A pendência foi então inscrita na Dívida Ativa da União, e a Receita Federal assumiu a cobrança, elevando o montante para R$ 56 mil até 2025, segundo o processo noticiado pelo O Globo. A Receita, responsável pela execução fiscal, não comenta casos específicos devido ao sigilo fiscal, conforme sua política padrão relatada em matérias do Folha de S.Paulo.
A Justiça Federal, por sua vez, enfrenta dificuldades para localizar Suzane, que cumpre pena em regime aberto desde 11 de janeiro de 2023, decisão da 2ª Vara de Execuções Criminais de Taubaté, reportada pela CNN Brasil. Apesar de ser obrigada a informar seu endereço à Justiça de São Paulo, ela foi vista em cidades como Angatuba, Bragança Paulista e Atibaia, mas seu paradeiro exato permanece incerto, dificultando a penhora de bens.
O Correio Braziliense, em cobertura de 2021 sobre o caso, destacou que buscas nos sistemas Bacenjud, Renajud e Infojud – usados para rastrear contas bancárias, veículos e imóveis – não identificaram ativos em nome de Suzane, o que complicou a execução da dívida. A Receita Federal, segundo O Globo de 17 de março de 2025, mantém a cobrança ativa, com a última movimentação do processo em 14 de fevereiro de 2025, quando a Justiça reafirmou a exigência de pagamento e ordenou novas tentativas de localização de bens penhoráveis.
O caso gerou mudanças legais. Em 30 de dezembro de 2014, a Lei nº 13.846 alterou a Lei nº 8.213, incluindo o artigo 7º, parágrafo 16, que exclui da condição de dependente qualquer pessoa condenada por homicídio doloso contra o segurado, conforme noticiado pelo Metro World News em 6 de setembro de 2023.
Essa reforma foi inspirada diretamente em situações como a de Suzane, visando evitar que criminosos se beneficiem de mortes que provocaram.
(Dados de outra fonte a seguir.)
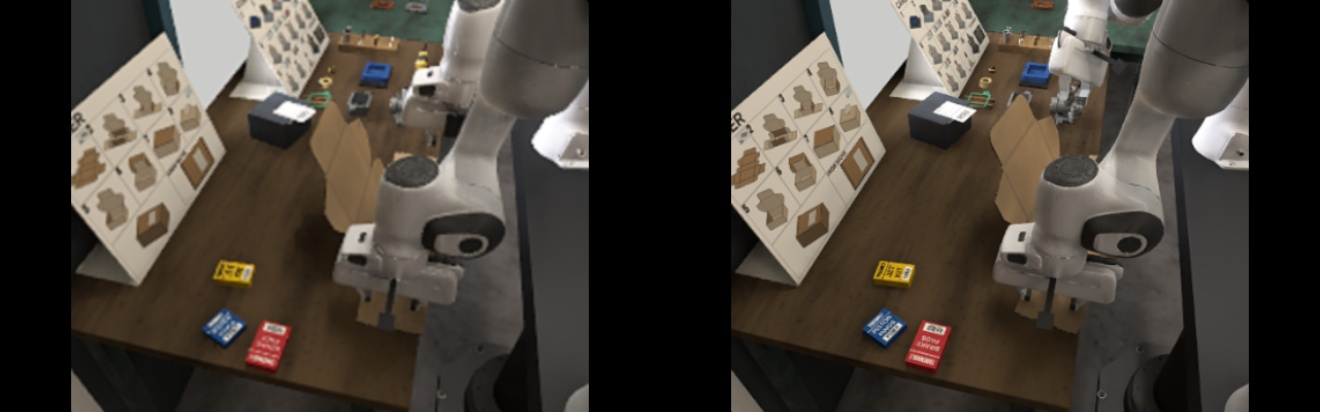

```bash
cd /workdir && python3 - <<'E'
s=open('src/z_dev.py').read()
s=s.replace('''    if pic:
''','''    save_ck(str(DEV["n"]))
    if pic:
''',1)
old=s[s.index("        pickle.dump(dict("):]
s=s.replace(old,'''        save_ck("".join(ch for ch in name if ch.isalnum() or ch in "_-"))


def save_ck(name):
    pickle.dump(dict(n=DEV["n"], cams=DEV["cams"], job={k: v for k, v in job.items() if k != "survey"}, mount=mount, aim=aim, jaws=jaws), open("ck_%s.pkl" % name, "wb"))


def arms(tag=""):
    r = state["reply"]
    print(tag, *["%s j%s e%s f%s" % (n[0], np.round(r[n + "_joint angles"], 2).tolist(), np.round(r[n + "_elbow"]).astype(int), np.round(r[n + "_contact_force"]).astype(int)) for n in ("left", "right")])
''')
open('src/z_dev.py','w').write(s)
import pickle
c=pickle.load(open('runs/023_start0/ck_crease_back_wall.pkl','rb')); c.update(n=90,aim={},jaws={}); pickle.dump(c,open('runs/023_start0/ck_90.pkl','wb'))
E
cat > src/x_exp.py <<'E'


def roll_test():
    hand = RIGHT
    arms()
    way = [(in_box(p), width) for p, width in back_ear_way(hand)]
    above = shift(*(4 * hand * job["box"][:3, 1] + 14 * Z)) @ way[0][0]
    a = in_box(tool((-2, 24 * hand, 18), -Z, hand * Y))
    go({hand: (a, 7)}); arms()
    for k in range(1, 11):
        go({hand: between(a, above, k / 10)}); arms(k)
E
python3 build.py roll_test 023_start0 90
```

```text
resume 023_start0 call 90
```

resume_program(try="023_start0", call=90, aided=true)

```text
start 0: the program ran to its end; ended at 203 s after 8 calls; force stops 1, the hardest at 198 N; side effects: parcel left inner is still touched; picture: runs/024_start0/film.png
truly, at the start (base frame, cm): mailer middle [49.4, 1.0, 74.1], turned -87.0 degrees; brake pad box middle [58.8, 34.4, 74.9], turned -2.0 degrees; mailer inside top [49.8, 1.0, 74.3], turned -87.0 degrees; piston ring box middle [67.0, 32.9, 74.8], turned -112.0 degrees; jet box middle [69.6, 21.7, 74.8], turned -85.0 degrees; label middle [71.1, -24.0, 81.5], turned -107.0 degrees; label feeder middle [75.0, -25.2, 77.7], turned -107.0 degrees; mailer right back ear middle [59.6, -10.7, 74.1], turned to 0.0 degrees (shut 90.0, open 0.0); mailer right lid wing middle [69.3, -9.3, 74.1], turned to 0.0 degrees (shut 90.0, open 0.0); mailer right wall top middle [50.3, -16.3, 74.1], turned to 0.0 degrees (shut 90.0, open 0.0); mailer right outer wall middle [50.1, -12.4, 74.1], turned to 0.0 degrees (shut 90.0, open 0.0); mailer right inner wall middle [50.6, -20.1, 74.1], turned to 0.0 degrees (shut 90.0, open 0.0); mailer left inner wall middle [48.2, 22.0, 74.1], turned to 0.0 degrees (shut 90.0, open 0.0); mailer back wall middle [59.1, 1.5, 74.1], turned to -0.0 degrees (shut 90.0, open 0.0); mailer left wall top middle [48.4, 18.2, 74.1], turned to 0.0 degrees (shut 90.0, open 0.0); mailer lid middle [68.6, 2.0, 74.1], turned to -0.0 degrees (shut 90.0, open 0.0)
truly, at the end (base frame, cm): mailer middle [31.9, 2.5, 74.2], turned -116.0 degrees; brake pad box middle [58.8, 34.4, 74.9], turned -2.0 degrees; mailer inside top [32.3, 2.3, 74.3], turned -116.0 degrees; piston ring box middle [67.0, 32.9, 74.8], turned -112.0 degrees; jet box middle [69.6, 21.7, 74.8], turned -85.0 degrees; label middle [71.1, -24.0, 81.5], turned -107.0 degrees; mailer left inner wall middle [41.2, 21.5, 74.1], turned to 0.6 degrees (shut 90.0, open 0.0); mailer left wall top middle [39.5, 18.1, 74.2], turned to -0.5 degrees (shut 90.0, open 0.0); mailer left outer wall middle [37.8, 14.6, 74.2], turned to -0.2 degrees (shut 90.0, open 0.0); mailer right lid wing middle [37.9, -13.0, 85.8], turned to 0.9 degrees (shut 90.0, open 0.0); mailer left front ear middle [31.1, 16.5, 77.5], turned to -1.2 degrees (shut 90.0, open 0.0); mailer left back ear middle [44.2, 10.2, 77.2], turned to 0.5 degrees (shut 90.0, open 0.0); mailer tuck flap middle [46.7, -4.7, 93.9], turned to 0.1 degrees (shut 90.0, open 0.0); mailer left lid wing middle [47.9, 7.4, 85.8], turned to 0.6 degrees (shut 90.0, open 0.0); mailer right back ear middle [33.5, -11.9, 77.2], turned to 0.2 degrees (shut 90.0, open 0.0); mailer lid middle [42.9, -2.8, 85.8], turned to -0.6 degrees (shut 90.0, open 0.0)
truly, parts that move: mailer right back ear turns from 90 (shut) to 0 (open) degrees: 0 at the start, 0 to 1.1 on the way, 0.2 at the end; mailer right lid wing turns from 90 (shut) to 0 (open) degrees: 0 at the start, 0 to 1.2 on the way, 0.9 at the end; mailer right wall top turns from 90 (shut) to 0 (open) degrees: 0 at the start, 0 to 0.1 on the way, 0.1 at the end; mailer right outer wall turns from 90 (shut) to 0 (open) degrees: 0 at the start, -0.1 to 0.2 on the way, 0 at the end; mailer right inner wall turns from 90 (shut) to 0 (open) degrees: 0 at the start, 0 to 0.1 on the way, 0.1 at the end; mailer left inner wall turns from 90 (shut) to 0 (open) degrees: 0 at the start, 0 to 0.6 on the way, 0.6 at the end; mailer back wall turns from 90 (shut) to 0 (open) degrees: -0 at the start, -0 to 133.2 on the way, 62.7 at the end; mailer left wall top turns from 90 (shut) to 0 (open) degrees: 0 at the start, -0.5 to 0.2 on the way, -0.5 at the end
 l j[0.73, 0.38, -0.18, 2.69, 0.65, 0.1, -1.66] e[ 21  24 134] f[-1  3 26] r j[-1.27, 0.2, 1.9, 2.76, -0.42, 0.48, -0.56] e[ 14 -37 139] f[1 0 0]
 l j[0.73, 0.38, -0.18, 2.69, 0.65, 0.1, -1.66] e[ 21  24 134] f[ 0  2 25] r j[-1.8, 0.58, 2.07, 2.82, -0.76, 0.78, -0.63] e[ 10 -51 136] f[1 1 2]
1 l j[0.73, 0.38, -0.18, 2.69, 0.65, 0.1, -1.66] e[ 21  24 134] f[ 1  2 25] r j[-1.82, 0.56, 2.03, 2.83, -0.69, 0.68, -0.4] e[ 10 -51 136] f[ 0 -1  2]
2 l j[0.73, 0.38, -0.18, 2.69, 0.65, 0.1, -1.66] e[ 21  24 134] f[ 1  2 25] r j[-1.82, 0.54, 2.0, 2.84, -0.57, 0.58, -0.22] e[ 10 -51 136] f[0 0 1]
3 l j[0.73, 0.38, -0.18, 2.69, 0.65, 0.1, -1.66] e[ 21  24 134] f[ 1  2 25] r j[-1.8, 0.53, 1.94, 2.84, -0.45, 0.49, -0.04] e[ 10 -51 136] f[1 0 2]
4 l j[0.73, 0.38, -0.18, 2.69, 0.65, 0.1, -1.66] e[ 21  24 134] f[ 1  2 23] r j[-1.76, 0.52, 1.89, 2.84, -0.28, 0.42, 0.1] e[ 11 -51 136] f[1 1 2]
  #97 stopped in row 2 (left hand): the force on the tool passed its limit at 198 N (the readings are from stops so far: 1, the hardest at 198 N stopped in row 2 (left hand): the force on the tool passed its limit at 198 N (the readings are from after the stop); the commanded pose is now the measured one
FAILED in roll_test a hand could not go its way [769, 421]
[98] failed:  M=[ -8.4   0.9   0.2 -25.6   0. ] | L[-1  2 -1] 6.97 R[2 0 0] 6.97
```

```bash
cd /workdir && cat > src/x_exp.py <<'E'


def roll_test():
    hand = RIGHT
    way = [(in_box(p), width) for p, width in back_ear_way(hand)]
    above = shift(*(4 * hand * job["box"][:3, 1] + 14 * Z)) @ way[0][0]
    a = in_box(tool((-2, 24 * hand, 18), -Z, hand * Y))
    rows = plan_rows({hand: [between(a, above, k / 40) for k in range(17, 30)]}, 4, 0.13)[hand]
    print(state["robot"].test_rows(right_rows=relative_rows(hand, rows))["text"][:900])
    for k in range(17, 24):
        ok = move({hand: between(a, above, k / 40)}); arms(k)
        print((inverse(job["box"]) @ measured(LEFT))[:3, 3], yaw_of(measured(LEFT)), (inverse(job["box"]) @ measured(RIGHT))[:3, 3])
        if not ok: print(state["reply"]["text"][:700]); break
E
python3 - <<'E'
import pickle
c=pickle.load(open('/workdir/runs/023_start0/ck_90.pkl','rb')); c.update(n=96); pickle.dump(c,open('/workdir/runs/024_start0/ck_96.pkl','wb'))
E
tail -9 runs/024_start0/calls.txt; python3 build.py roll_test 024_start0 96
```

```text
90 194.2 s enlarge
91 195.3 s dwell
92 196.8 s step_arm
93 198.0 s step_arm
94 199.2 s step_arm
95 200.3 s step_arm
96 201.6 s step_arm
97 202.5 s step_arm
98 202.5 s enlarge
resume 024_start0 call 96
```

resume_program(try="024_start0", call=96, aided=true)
O então ministro da Previdência, Garibaldi Alves, declarou ao UOL Notícias em 2013 que considerava “uma injustiça” tal pagamento, justificando a iniciativa do INSS para reaver os valores.
Suzane, hoje com 41 anos, vive em regime aberto, o que lhe permite trabalhar durante o dia, desde que retorne à noite a um endereço monitorado pela Justiça.
Em 2024, ela obteve financiamento do Fundo de Financiamento Estudantil (Fies) para cursar biomedicina em uma faculdade particular, apesar de sua dívida com a União. Esse benefício, destinado a estudantes de baixa renda, levanta questões sobre a elegibilidade de alguém com pendências fiscais, embora o programa não exija consulta direta à Dívida Ativa para aprovação, segundo regras publicadas pelo Ministério da Educação até 2023.
A cobrança da Receita Federal não é apenas uma questão financeira, mas um símbolo das contradições do sistema brasileiro. Enquanto Suzane tenta reconstruir sua vida – seja por meio de estudos ou do ateliê de costura “Su Entre Linhas”, registrado como MEI em Angatuba, conforme o Metro World News de 2023 –, a Justiça busca reparar o que considera um erro histórico.
A falta de bens penhoráveis e a dificuldade em localizá-la sugerem que a dívida pode permanecer em aberto, mas o precedente legal estabelecido impede que casos semelhantes se repitam no futuro.